|VAN DEYNZE, ALLEN - University Of California|
|STOFFEL, KEVIN - University Of California|
|LEE, MIKE - University Of California|
|KOZIK, ALEXANDER - University Of California|
|WILKINS, THEA - Texas Tech University|
|CANTRELL, ROY - Monsanto Corporation|
|STELLY, DAVID - Texas A&M University|
Submitted to: Biomed Central (BMC) Plant Biology
Publication Type: Peer Reviewed Journal
Publication Acceptance Date: 10/20/2009
Publication Date: 10/20/2009
Citation: Van Deynze, A., Stoffel, K., Lee, M., Wilkins, T.A., Kozik, A., Cantrell, R.G., Yu, J., Kohel, R.J., Stelly, D.M. 2009. Sampling nucleotide diversity in cotton. BMC Plant Biology. 9:Article 125.
Interpretive Summary: DNA markers have been shown to be useful in accelerating the transfer of novel traits into elite backgrounds. The vast majority of markers useful in cotton breeding are as simple sequence repeat (SSR) markers. Informative, abundant, high-throughput markers associated with genes such as single nucleotide polymorphisms (SNPs) or insertion/deletions (indels) are desirable for both breeding and genetic analyses. This study reports a strategy to efficiently identify and characterize SNP markers that are useful to manipulate and transfer novel alleles to breeding germplasm in cotton. SNP and indel diversity was characterized for 270 single-copy polymorphic loci in cotton. Diversity was characterized in a broad set of 24 breeding lines and exotic lines representing a standard germplasm panel. A moderate amount of variation associated with genes exists in breeding germplasm at the nucleotide level. Distribution of SNP markers in the cotton genome was characterized among the 26 chromosomes. The study demonstrates that sufficient SNP diversity exists in cotton populations for genetic and breeding studies and it can be efficiently assayed.

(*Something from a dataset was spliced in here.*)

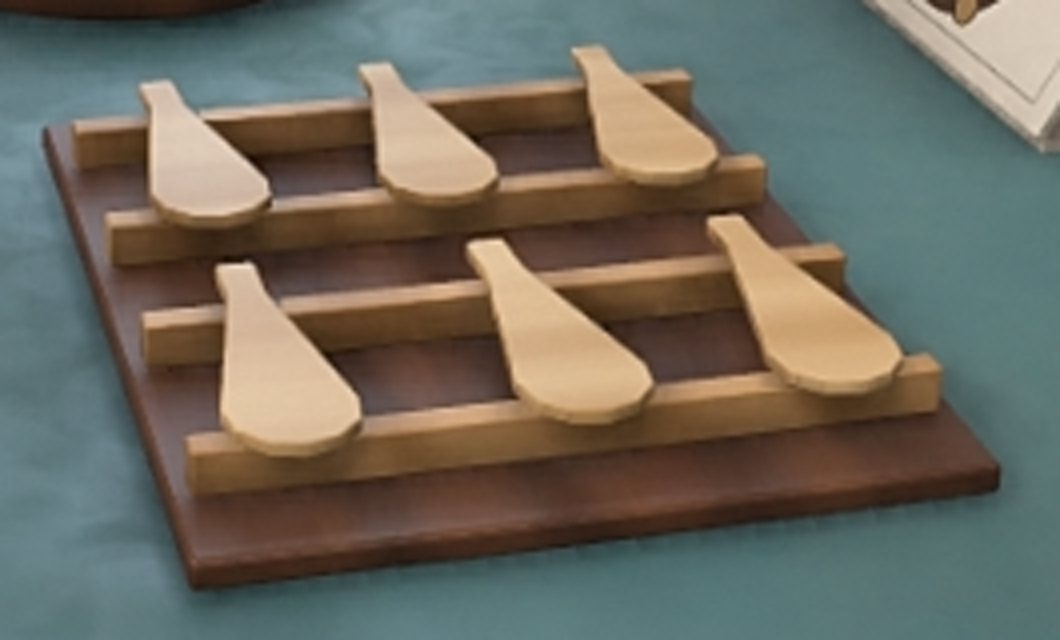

Technical Abstract: Informative, abundant, high-throughput markers associated with genes such as SNPs or insertion/deletions (indels) are desirable for both breeding and genetic analyses. Expressed genes are available as templates to study variation. In G. arboreum, 24,597 non-redundant transcripts are available; with 27,355 in G. raimondii; and 63,138 in G. hirsutum. The current report describes a strategy to efficiently identify and characterize SNP markers that are useful to manipulate and transfer novel alleles to breeding germplasm in cotton. Different DNA templates were evaluated for their specificity to amplify single-copy loci, and polymorphism within and among species, with emphasis on cultivated cotton. We demonstrate that single-copy loci can be efficiently amplified in cotton despite redundancy conferred by its allopolyploid origin, and that they can be mapped to specific genomes. In this research, SNP and indel diversity is characterized for 270 single-copy polymorphic loci in cotton. The strategy for SNP discovery is described to pre-screen loci for copy number and polymorphism. Diversity was characterized in a broad set of breeding lines and exotic lines representing a standard germplasm panel indicating that G. barbadense is much more diverse than G. hirsutum. Our data also indicate that the A and D genomes in both diploid and tetraploid cotton remain distinct from each other such that homoeologs can be distinguished.